Abstract

Mapping of next-generation sequencing data and other pro-cessor-intensive sequence comparison applications have motivated a continued search for high efficiency sequence alignment algorithms. In one approach, which exploits the inherent parallelism in computer logic calculations, individual cells in an alignment scoring matrix are represented as bits in a computer word and the calculation of scores is emulated by a series of bit operations comprised of AND, OR, XOR, complement, shift, and addition. Bit-parallelism has been successfully applied to the Longest Common Subsequence (LCS) and edit-distance problems, producing solutions which are significantly faster than standard implementations. But, the intensive mental effort required to produce these solutions, which are closely tied to special properties of the problems, has limited efforts to extend bit-parallelism to more general scoring schemes. In this paper, we give the first bit-parallel solution for general, integer-scoring global alignment.

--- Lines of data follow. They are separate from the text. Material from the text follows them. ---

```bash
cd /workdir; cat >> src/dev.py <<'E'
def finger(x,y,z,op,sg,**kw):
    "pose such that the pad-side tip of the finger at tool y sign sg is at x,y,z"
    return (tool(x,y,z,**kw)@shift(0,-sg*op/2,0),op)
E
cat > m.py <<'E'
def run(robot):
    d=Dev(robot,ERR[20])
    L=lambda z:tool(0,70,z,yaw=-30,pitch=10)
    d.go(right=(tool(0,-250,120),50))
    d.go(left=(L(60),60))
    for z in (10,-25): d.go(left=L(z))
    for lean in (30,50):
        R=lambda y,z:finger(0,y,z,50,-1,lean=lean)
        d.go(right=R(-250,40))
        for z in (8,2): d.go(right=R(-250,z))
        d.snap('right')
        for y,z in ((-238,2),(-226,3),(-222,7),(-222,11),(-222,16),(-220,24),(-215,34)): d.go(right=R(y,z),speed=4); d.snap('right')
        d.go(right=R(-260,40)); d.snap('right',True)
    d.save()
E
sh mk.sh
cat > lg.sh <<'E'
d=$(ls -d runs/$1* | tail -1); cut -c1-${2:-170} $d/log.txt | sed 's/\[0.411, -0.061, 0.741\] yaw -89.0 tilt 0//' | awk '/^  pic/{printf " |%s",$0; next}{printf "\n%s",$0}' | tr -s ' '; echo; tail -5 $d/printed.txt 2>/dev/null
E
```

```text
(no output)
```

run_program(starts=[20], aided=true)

Integer-scoring schemes, which are widely used, assign integer weights for match, mismatch, and insertion/deletion or indel. Our method depends on structural properties of the relationship between adjacent scores in the scoring matrix. We utilize these properties to construct a class of efficient algorithms, each designed for a particular set of weights, and we introduce a standard for characterizing the efficiency in terms of the average number of bit-operations per cell of the original scoring matrix.